神様ソウル
どこか遠く、記憶や感情の及ばない場所で浮遊していた意識が体に戻り、目が覚める。誰かが僕の両肩をがっしりと掴み激しく揺さぶっていた。
「お、目覚めました?」
「お前が起こしたんだろうが……」
「もう夜ですよ。ただの過労で何時間眠るつもりなんですか」
「だったら先帰っていいよ……無理矢理起こすのはどうかと思うんですけど……」
「病院のベッドで眠ってる同級生を置いて帰宅するなんてことできるわけないじゃないですか。こっちでの暮らしが短い私でもそれくらい分かります」
「その気遣いも先ほどの暴挙で全部ぶち壊しだよ……」
「私は別にいいんですよ。まゆみちゃんのことも考えてあげてください」
「まゆみちゃん?」
麻倉のことそんな風に呼んでたっけ?
「まゆみちゃん、帰りが遅いからって家族の方に怒られてたみたいですよ。今も電話しに外に出てるみたいです」
部屋の壁掛け時計は二十二時を指していた。確かに年頃の娘がこの時間まで帰らないと親は心配だろう。
「ん、てことは麻倉は助かったのか!?」
ぼんやりとしていた頭に思考力が戻ってくる。
「はい、怪我一つしてないですよ。お疲れ様でした」
「じゃああの大木はテミスが防いでくれたのか?」
「大木?なんのことです?」
「公園でテミスが席を外している時、大木が倒れてきたんだ。
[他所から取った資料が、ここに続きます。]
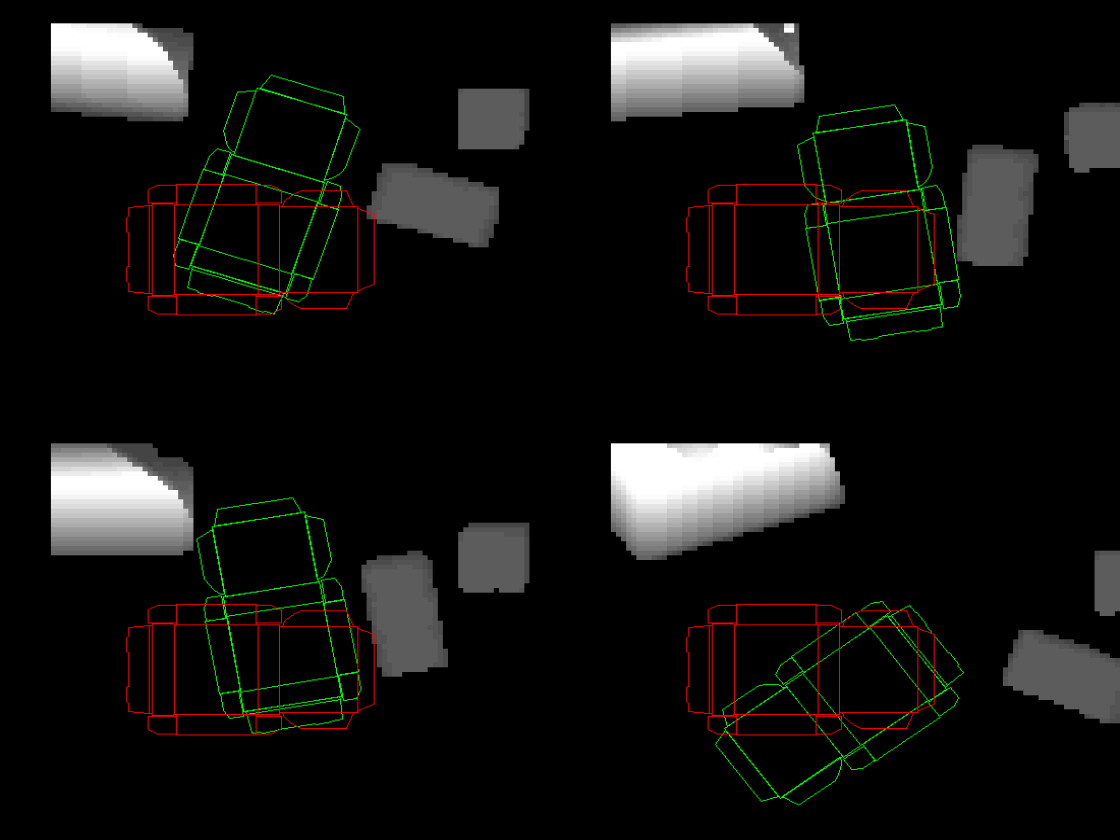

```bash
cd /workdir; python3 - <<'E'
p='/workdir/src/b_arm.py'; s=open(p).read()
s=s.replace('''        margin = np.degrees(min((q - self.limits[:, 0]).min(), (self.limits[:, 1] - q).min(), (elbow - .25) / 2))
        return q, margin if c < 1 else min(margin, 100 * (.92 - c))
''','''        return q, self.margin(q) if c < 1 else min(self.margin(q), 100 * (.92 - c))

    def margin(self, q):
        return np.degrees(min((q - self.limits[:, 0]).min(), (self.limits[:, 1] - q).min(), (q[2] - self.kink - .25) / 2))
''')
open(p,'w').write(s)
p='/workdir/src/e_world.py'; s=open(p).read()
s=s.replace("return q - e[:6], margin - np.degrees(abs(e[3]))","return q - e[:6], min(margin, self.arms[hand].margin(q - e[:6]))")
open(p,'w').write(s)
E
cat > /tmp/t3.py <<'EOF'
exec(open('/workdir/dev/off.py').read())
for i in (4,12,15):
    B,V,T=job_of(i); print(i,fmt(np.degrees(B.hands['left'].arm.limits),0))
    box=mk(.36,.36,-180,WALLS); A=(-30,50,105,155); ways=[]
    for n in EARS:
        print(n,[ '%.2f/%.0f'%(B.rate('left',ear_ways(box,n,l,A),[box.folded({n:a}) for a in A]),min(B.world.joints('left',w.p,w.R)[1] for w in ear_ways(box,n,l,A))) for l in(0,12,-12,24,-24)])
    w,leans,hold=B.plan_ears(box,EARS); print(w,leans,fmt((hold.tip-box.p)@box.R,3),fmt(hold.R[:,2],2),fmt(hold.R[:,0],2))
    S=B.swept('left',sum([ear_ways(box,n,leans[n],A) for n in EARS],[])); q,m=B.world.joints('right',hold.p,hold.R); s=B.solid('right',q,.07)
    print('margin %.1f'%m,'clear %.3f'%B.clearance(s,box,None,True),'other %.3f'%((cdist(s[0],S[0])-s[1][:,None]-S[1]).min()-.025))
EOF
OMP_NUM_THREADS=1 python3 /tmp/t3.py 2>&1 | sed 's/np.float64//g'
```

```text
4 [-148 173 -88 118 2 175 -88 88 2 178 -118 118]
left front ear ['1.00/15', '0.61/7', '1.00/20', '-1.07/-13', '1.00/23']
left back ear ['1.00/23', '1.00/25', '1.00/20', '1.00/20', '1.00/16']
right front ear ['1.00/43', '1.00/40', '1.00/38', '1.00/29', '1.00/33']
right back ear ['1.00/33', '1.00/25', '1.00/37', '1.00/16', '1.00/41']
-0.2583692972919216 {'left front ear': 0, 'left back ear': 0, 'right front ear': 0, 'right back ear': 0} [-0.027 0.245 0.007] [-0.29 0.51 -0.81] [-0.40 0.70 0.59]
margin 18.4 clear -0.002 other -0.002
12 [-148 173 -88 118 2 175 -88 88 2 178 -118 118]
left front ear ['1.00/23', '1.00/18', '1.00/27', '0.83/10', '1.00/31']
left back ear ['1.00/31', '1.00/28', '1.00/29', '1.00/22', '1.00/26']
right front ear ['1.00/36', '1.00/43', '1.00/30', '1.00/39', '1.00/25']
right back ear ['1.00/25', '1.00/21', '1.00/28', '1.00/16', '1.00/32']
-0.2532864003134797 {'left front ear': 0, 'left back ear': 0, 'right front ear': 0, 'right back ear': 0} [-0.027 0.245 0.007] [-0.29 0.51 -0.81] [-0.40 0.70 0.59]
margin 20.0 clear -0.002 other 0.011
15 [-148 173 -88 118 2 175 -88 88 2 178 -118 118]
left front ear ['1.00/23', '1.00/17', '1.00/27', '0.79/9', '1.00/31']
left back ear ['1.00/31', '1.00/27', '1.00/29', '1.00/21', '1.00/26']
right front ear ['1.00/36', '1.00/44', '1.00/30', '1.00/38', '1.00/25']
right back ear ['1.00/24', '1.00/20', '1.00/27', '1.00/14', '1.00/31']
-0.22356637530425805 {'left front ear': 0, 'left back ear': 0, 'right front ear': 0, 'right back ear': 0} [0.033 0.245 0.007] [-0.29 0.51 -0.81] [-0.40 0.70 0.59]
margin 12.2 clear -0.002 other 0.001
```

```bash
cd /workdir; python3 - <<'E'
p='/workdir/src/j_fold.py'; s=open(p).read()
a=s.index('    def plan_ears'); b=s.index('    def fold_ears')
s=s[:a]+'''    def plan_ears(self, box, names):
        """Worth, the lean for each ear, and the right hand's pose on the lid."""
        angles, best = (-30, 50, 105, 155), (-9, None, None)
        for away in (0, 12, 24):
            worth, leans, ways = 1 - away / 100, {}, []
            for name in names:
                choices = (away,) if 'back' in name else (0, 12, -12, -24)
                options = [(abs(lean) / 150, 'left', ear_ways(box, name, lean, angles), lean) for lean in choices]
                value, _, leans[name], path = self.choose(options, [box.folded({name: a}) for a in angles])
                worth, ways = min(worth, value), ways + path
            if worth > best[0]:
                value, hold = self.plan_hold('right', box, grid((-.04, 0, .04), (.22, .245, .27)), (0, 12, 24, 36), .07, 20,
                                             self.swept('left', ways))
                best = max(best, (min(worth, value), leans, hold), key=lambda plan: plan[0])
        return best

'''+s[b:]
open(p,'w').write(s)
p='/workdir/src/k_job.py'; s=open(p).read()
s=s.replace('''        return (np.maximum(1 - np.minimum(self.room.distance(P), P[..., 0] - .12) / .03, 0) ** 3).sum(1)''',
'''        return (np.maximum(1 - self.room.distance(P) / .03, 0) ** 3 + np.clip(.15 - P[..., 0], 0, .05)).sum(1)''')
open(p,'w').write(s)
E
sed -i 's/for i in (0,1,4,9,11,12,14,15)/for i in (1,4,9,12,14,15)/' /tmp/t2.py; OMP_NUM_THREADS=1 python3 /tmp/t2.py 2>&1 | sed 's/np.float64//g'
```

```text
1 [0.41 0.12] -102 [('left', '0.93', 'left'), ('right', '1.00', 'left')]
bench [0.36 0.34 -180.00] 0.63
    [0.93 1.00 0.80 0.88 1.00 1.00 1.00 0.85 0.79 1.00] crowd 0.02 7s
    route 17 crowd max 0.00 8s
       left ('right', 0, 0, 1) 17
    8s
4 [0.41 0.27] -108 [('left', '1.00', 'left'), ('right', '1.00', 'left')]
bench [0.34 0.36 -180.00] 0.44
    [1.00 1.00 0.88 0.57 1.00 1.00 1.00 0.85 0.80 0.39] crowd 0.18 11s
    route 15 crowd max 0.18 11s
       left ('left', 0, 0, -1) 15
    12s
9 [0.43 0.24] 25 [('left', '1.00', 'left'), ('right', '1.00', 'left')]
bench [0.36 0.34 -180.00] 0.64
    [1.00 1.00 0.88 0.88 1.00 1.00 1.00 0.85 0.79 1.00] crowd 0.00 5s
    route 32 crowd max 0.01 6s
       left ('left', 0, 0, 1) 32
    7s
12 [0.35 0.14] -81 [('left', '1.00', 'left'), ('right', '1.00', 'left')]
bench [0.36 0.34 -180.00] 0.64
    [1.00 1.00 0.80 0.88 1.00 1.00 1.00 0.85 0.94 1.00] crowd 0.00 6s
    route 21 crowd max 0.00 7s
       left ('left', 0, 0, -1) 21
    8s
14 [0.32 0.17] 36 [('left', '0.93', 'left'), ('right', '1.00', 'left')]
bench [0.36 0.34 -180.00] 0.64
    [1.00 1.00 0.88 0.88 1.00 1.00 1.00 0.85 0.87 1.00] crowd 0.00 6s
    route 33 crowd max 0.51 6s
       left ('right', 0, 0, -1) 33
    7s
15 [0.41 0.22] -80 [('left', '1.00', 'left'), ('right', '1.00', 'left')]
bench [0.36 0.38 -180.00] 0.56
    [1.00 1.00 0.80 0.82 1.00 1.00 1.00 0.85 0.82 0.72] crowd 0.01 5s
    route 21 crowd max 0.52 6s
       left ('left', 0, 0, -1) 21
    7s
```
それを止めようとしたところで意識を失って」
「私は知らないですね。戻ってきたときにはもうまゆみちゃんが課長を抱えて大騒ぎしてましたよ。大木が倒れていたという形跡もありませんでしたし」
テミスは首をかしげて言った。
テミスの言い分を信用するのなら、今麻倉が無事で居るのは大木が倒れたのが見間違いだったからか、僕ら二人ではない誰かが麻倉を助けたからかのどちらかだろう。確認する術は無いが。
「とにかくもう時間も遅いので私は帰ることにします。わかっているとは思いますが、まゆみちゃんには私達の世界のことは絶対に言わないでくださいね。業だとか徳の話も厳禁です」
「わかったわかった」
「ヒロトさん、これからも宜しくお願いします」
「ああ、こちらこそよろしく」
テミスは軽く頭を下げ、軽快な足取りで病室を去っていった。そういえば彼女に名前を呼んでもらったのは初めてかもしれない。すこしだけ、彼女との距離が縮まったような感触を覚えた。